概要
大東亜戦争の終戦間際に起きた一つの悲劇を扱った物語。作者は戦中を生き抜いた人物であり、作家として様々な作品を輩出するも、34歳(1965年2月20日死没)で夭折した。「夏の葬列」はその作品群の1つで、ミステリー誌の「ヒッチコック・マガジン」1962年8月号に掲載されている。
古い作品ではあるものの、中学校の国語の教科書に教材として採用されているため、若い世代にも一定の認知度がある。後味が非常に悪い本作は国語教科書掲載作の中でも異彩を放っている。
2015年に著作権が切れているため、青空文庫でも読むことができる。
あらすじ
終戦が間近に迫った1945年の夏。戦争末期、東京郊外の海辺の町に住んでいた主人公の「彼」は都会から疎開してきた2、3歳年上のお姉さんこと「ヒロコさん」と仲良くなる。気弱な少年だった彼にとって何かと世話を焼いてくれるヒロコさんは姉のような存在であった。
そんなある日、彼とヒロコさんは葬儀の列を見つける。まんじゅうが貰えるかもしれないと2人は列に駆け寄った。そこへアメリカ軍のグラマンが飛来し、彼はジャガイモ畑の中で息を潜める。制止する大人の声を振り切り、ヒロコさんが彼を助けようと近寄ってくるが、彼女は目立つ真っ白なワンピースを着ていて標的になりやすく、彼は助けに来てくれたヒロコさんを「向こうへ行け!」と突き飛ばしてしまう。次の瞬間、機銃掃射を浴びたヒロコさんの体がゴムマリのように跳ねるのを眼前で見てしまった。白いワンピースの下半分を真っ赤に染めながら。
その翌日戦争は終わった。彼は、自分が「ヒロコさんを殺してしまった」という罪悪感に苛まれ、重傷を負った彼女から逃げるように町を離れて東京へと戻った。
それから大人になった彼は、久しぶりに思い出の地に舞い戻り――あの時と同じような葬列を見つける。担がれている棺の遺影に映っていたのは大人に成長したヒロコさんであった。ヒロコさんを殺したのは彼ではなかったのだ!まったくの無実なのだ!罪の意識から解放されて葬儀の列で場違いな歓喜を上げる彼。

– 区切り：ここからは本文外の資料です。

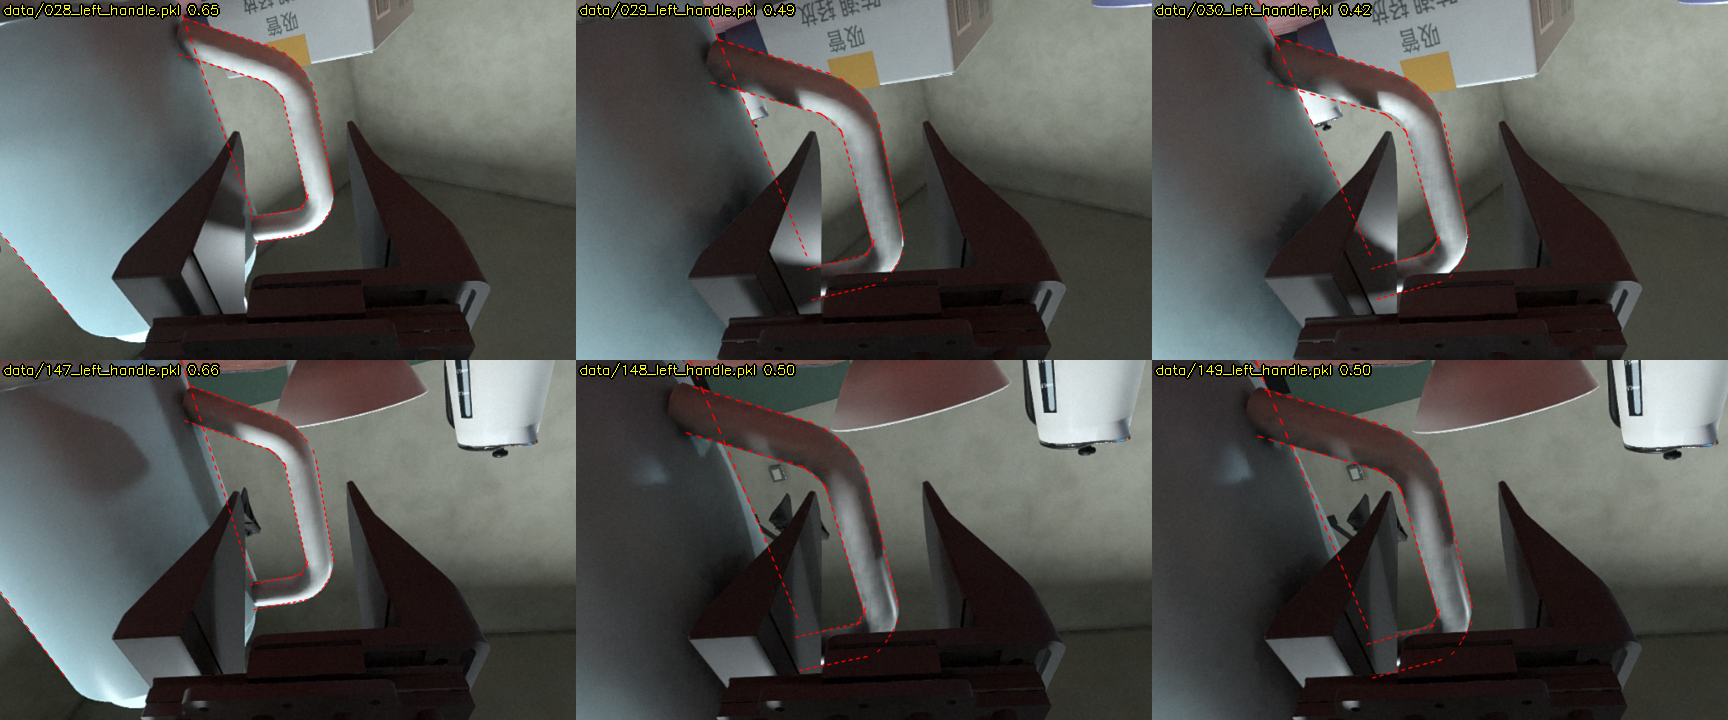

彼は葬列に並んでいた子供に話を聞く。どうやら川に飛び込んで自殺したらしい。しかも、あの遺影の女性は実はおばあさんで、若い頃の写真しか無かったのだという。
そして、自殺の原因は戦争で一人娘が機銃に撃たれて死亡し、気が狂ってしまった事だった。
あの夏の日、ヒロコさんは機銃掃射で死亡し、気が狂ったお母さんが入水自殺してしまった訳である。残酷な真実を突きつけられた彼は自分の犯した罪から永遠に逃げられないと悟った。
関連商品
2023年現在新品で入手できる著者の短編集では、集英社文庫『夏の葬列』と、ちくま文庫『箱の中のあなた 山川方夫ショートショート集成』に収録されている。